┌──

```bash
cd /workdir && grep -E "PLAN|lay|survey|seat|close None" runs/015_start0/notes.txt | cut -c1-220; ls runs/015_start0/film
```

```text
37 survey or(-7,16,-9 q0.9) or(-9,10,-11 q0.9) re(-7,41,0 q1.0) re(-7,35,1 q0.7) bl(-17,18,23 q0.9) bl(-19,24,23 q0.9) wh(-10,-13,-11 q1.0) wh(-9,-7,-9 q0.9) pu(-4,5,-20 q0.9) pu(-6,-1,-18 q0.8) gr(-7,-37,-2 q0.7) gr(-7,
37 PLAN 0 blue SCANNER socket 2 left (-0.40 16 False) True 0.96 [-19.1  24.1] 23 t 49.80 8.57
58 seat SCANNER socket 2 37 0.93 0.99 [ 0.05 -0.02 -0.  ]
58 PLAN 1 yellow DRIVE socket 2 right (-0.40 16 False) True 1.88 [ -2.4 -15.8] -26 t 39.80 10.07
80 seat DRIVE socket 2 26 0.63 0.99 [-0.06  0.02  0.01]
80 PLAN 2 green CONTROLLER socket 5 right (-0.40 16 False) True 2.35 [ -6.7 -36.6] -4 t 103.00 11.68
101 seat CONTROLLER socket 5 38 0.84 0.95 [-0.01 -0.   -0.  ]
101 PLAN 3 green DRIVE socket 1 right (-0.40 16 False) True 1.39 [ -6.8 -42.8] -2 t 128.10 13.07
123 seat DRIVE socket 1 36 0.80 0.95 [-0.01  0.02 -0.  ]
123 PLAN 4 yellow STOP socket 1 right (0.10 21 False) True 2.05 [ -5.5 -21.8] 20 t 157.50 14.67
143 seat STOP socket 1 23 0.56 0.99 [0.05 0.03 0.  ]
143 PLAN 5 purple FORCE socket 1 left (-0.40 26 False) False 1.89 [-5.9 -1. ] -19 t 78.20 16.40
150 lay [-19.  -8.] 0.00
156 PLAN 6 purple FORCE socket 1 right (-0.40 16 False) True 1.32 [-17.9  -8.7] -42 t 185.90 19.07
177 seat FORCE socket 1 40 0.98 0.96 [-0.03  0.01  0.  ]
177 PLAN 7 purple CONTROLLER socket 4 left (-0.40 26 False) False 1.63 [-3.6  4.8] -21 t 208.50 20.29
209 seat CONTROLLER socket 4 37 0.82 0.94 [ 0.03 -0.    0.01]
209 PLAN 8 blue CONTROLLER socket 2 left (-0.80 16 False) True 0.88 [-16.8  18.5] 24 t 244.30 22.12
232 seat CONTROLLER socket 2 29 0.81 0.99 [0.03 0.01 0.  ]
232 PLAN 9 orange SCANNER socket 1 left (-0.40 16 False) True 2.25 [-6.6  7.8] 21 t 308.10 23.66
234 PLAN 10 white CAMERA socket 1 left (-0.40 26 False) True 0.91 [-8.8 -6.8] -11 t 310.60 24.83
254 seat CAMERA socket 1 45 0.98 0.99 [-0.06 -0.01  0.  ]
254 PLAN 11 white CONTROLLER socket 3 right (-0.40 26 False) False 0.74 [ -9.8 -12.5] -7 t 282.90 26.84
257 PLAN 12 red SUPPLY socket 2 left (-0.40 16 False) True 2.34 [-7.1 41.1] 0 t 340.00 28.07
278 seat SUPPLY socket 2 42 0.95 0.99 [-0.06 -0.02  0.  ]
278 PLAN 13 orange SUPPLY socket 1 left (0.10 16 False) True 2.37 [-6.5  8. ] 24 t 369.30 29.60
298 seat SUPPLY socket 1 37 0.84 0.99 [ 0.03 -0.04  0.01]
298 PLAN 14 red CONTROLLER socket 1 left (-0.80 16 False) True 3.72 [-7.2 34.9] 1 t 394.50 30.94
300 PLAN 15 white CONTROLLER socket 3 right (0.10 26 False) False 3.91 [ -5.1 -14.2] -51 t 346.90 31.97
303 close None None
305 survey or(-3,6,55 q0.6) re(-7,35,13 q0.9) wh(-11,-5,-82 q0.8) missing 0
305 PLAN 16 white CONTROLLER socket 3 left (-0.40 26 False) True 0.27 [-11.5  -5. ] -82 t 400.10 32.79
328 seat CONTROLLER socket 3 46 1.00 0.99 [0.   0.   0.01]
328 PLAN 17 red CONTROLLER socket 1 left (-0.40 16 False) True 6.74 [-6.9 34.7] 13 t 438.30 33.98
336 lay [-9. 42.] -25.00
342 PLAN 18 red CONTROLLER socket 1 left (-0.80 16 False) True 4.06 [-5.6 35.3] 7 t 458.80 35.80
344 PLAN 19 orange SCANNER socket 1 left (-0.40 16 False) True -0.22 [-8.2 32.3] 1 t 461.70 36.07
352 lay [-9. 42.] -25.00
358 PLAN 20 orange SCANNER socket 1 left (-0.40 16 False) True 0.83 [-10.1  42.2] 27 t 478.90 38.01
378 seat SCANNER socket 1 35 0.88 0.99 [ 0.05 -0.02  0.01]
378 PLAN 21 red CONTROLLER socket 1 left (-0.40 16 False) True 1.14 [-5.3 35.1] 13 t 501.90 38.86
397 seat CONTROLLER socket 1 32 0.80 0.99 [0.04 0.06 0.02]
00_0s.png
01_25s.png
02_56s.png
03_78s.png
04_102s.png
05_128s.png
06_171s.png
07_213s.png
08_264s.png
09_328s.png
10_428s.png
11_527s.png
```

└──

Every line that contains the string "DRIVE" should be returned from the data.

58 PLAN 1 yellow DRIVE socket 2 right (-0.40 16 False) True 1.88 [ -2.4 -15.8] -26 t 39.80 10.07
80 seat DRIVE socket 2 26 0.63 0.99 [-0.06  0.02  0.01]
101 PLAN 3 green DRIVE socket 1 right (-0.40 16 False) True 1.39 [ -6.8 -42.8] -2 t 128.10 13.07
123 seat DRIVE socket 1 36 0.80 0.95 [-0.01  0.02 -0.  ]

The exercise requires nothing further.